Cover Monkeys
series "Farsi un'idea"
pp. 144, Brossura, 978-88-15-14974-9
publication year 2011

Why should we care about primates? What do we humans have in common with simians and prosimians? What are the implications of the fact that a hairy being living in the forest shares 98% of our gene pool? The answer may seem easy, but it involves many issues and has many consequences. Knowledge about primates is important because we ourselves are primates. Or, to be more precise, we Homo sapiens are one of the over 200 species of existing primates (but some estimates speak of over 500 species). Getting to know primates, therefore, helps us understand to what extent we are part of nature and, at the same time, how are our distinctive features are hardly unique but rather a variation on a theme of unexpected biological complexity.
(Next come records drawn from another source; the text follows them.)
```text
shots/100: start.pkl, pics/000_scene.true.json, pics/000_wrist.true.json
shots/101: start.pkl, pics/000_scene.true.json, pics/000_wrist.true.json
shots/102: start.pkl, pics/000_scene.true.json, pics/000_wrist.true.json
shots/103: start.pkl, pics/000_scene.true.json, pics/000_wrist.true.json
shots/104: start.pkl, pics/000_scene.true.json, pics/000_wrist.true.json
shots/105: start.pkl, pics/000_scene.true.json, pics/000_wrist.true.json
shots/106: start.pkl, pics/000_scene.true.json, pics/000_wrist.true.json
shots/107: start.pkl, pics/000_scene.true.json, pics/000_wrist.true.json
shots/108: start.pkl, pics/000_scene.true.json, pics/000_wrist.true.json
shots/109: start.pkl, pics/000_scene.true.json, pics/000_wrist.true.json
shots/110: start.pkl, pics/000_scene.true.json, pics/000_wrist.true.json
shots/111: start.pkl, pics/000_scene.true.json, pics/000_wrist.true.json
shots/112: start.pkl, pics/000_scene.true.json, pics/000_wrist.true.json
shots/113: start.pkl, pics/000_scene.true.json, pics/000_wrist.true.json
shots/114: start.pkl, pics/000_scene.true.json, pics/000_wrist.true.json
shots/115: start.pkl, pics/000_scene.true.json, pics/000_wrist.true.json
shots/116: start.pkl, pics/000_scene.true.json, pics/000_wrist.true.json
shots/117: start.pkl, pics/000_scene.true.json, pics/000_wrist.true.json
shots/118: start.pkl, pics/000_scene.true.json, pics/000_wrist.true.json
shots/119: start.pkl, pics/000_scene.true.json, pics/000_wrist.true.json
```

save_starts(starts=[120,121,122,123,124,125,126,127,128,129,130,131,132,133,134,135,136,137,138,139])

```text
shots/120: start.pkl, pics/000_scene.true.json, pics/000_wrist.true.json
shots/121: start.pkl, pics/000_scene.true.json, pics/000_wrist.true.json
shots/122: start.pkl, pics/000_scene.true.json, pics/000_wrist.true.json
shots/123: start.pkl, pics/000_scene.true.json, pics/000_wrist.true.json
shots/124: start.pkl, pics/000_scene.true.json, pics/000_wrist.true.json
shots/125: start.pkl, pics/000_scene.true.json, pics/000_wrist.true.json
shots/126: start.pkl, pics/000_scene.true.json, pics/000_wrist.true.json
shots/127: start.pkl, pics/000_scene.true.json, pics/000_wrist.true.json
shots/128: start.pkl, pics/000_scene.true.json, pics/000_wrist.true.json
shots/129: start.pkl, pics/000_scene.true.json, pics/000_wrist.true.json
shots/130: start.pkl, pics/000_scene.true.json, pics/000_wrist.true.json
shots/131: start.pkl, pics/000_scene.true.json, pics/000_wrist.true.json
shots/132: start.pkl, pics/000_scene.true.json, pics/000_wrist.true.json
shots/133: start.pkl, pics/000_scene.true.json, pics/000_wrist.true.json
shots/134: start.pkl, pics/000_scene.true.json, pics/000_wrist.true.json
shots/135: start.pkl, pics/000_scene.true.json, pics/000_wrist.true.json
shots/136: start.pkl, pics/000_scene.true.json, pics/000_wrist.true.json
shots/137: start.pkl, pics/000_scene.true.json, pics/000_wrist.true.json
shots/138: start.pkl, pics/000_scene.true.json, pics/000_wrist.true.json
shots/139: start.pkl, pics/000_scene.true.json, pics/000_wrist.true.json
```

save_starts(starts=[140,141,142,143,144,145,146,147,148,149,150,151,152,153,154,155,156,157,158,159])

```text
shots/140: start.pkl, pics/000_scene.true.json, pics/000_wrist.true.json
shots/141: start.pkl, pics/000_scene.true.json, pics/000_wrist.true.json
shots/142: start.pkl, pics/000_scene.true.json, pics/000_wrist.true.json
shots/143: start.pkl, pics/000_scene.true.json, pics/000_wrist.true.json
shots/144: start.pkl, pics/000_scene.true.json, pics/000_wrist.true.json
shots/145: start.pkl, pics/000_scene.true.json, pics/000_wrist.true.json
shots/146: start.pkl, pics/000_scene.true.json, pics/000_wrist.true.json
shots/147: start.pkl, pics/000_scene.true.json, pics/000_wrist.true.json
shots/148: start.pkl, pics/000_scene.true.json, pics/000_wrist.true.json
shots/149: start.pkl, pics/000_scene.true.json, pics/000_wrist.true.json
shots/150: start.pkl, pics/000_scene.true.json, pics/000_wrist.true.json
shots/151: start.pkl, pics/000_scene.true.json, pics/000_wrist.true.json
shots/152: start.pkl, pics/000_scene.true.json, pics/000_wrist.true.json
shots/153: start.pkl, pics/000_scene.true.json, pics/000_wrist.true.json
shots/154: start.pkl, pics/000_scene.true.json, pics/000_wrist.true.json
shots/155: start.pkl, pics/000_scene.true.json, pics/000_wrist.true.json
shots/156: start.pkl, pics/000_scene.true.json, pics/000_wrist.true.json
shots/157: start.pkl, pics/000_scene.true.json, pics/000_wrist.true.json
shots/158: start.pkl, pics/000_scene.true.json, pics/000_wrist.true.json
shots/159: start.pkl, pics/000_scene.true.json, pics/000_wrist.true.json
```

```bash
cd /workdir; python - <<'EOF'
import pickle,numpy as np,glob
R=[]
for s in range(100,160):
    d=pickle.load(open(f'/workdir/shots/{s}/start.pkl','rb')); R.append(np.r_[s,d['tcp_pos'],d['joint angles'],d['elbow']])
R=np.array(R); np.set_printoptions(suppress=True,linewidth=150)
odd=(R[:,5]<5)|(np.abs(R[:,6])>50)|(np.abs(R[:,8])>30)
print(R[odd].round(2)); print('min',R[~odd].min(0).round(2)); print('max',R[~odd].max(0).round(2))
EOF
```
If, moreover, we turn our attention to so-called anthropomorphous simians, we will realize that many of our basic gestures and some of the more refined ones are only modulations of behaviours that are relatively widespread among our closest relations.

Giorgio Manzi teaches Paleoanthropology, Human Ecology and Natural History of Primates at La Sapienza University in Rome, where he also directs the Giuseppe Sergi Anthropology Museum.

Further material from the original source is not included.